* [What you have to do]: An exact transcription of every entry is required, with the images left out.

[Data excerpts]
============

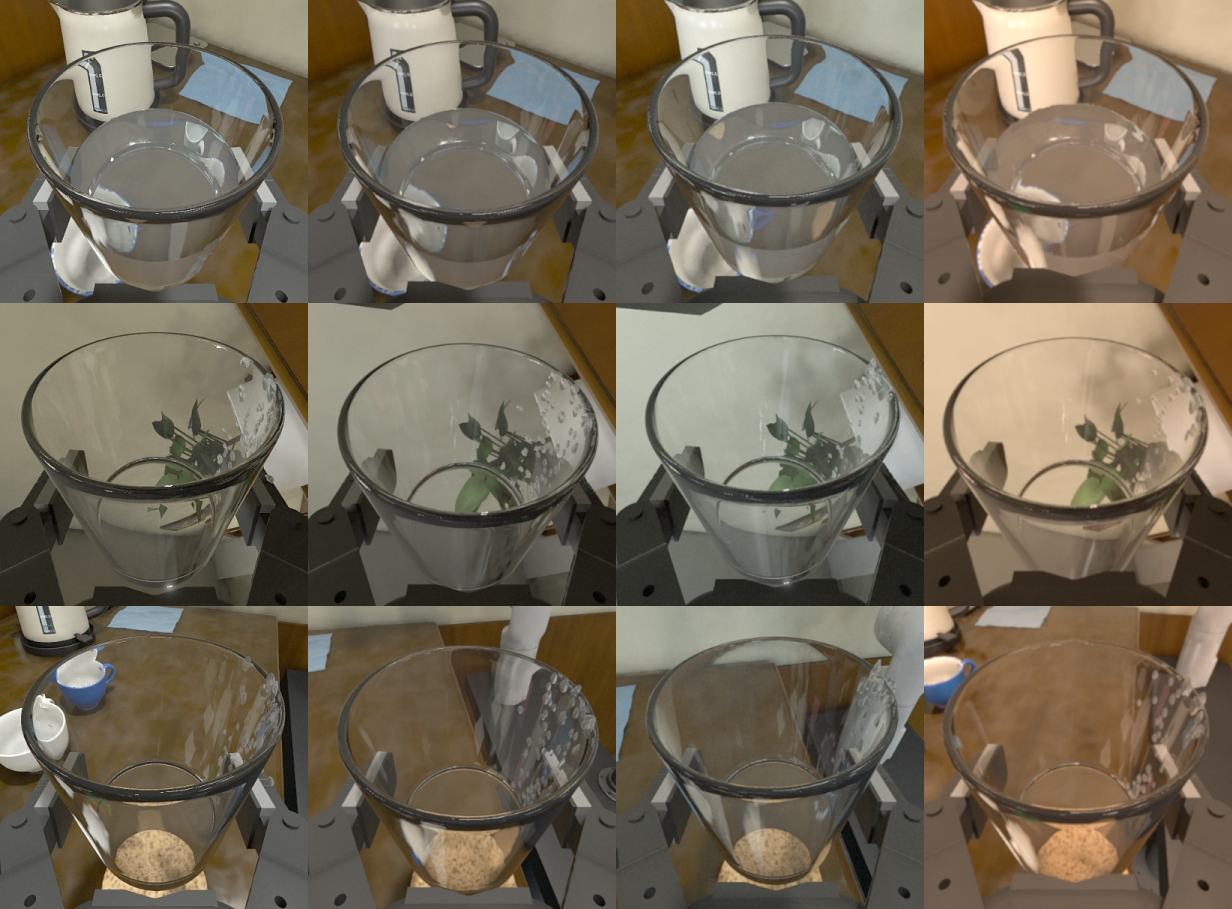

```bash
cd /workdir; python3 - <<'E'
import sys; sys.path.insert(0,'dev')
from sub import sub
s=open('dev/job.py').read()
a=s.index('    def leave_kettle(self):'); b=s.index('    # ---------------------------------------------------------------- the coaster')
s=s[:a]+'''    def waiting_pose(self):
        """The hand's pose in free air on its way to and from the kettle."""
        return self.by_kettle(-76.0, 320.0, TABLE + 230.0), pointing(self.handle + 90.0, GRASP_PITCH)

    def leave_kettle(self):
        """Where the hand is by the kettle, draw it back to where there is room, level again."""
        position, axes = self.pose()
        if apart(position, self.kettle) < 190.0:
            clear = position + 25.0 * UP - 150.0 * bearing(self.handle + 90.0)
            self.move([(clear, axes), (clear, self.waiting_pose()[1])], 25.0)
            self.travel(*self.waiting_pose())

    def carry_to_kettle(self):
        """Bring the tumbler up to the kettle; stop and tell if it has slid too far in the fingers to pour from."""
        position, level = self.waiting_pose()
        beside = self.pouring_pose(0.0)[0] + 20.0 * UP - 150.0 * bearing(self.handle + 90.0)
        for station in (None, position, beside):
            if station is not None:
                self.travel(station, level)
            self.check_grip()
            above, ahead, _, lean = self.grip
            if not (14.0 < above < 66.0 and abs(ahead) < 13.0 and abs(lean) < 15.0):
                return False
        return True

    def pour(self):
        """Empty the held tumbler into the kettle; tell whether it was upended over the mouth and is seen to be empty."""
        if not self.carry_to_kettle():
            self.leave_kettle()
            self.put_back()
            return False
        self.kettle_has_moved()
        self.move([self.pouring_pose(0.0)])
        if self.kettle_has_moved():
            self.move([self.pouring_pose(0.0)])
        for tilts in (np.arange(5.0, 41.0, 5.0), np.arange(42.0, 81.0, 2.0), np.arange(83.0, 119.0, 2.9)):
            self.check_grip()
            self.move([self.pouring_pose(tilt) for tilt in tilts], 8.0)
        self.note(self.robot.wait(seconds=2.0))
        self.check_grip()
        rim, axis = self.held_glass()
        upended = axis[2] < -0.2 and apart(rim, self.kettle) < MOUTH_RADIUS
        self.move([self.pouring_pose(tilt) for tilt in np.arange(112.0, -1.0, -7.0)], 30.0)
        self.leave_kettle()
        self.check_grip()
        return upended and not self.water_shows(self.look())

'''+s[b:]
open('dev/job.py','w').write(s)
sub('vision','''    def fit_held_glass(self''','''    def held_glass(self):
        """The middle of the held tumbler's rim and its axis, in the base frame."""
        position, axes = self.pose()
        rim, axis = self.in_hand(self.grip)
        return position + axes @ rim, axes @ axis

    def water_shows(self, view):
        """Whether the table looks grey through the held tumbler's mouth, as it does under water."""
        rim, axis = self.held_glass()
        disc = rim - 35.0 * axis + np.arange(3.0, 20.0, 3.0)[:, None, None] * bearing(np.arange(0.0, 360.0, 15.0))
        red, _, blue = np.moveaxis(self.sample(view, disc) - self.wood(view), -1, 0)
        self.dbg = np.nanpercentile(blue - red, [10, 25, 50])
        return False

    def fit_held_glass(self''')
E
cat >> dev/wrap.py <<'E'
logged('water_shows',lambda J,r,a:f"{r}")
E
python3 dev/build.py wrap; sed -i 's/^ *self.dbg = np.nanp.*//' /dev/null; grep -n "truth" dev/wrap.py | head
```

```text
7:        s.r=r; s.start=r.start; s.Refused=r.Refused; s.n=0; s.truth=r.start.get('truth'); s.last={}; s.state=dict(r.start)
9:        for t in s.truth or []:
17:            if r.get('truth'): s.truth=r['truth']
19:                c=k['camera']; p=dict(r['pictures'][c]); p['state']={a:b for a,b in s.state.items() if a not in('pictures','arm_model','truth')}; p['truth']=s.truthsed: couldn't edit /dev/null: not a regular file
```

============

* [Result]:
```bash
cd /workdir; python3 - <<'E'
import sys; sys.path.insert(0,'dev')
from sub import sub
s=open('dev/job.py').read()
a=s.index('    def leave_kettle(self):'); b=s.index('    # ---------------------------------------------------------------- the coaster')
s=s[:a]+'''    def waiting_pose(self):
        """The hand's pose in free air on its way to and from the kettle."""
        return self.by_kettle(-76.0, 320.0, TABLE + 230.0), pointing(self.handle + 90.0, GRASP_PITCH)

    def leave_kettle(self):
        """Where the hand is by the kettle, draw it back to where there is room, level again."""
        position, axes = self.pose()
        if apart(position, self.kettle) < 190.0:
            clear = position + 25.0 * UP - 150.0 * bearing(self.handle + 90.0)
            self.move([(clear, axes), (clear, self.waiting_pose()[1])], 25.0)
            self.travel(*self.waiting_pose())

    def carry_to_kettle(self):
        """Bring the tumbler up to the kettle; stop and tell if it has slid too far in the fingers to pour from."""
        position, level = self.waiting_pose()
        beside = self.pouring_pose(0.0)[0] + 20.0 * UP - 150.0 * bearing(self.handle + 90.0)
        for station in (None, position, beside):
            if station is not None:
                self.travel(station, level)
            self.check_grip()
            above, ahead, _, lean = self.grip
            if not (14.0 < above < 66.0 and abs(ahead) < 13.0 and abs(lean) < 15.0):
                return False
        return True

    def pour(self):
        """Empty the held tumbler into the kettle; tell whether it was upended over the mouth and is seen to be empty."""
        if not self.carry_to_kettle():
            self.leave_kettle()
            self.put_back()
            return False
        self.kettle_has_moved()
        self.move([self.pouring_pose(0.0)])
        if self.kettle_has_moved():
            self.move([self.pouring_pose(0.0)])
        for tilts in (np.arange(5.0, 41.0, 5.0), np.arange(42.0, 81.0, 2.0), np.arange(83.0, 119.0, 2.9)):
            self.check_grip()
            self.move([self.pouring_pose(tilt) for tilt in tilts], 8.0)
        self.note(self.robot.wait(seconds=2.0))
        self.check_grip()
        rim, axis = self.held_glass()
        upended = axis[2] < -0.2 and apart(rim, self.kettle) < MOUTH_RADIUS
        self.move([self.pouring_pose(tilt) for tilt in np.arange(112.0, -1.0, -7.0)], 30.0)
        self.leave_kettle()
        self.check_grip()
        return upended and not self.water_shows(self.look())

'''+s[b:]
open('dev/job.py','w').write(s)
sub('vision','''    def fit_held_glass(self''','''    def held_glass(self):
        """The middle of the held tumbler's rim and its axis, in the base frame."""
        position, axes = self.pose()
        rim, axis = self.in_hand(self.grip)
        return position + axes @ rim, axes @ axis

    def water_shows(self, view):
        """Whether the table looks grey through the held tumbler's mouth, as it does under water."""
        rim, axis = self.held_glass()
        disc = rim - 35.0 * axis + np.arange(3.0, 20.0, 3.0)[:, None, None] * bearing(np.arange(0.0, 360.0, 15.0))
        red, _, blue = np.moveaxis(self.sample(view, disc) - self.wood(view), -1, 0)
        self.dbg = np.nanpercentile(blue - red, [10, 25, 50])
        return False

    def fit_held_glass(self''')
E
cat >> dev/wrap.py <<'E'
logged('water_shows',lambda J,r,a:f"{r}")
E
python3 dev/build.py wrap; sed -i 's/^ *self.dbg = np.nanp.*//' /dev/null; grep -n "truth" dev/wrap.py | head
```

```text
7:        s.r=r; s.start=r.start; s.Refused=r.Refused; s.n=0; s.truth=r.start.get('truth'); s.last={}; s.state=dict(r.start)
9:        for t in s.truth or []:
17:            if r.get('truth'): s.truth=r['truth']
19:                c=k['camera']; p=dict(r['pictures'][c]); p['state']={a:b for a,b in s.state.items() if a not in('pictures','arm_model','truth')}; p['truth']=s.truthsed: couldn't edit /dev/null: not a regular file
```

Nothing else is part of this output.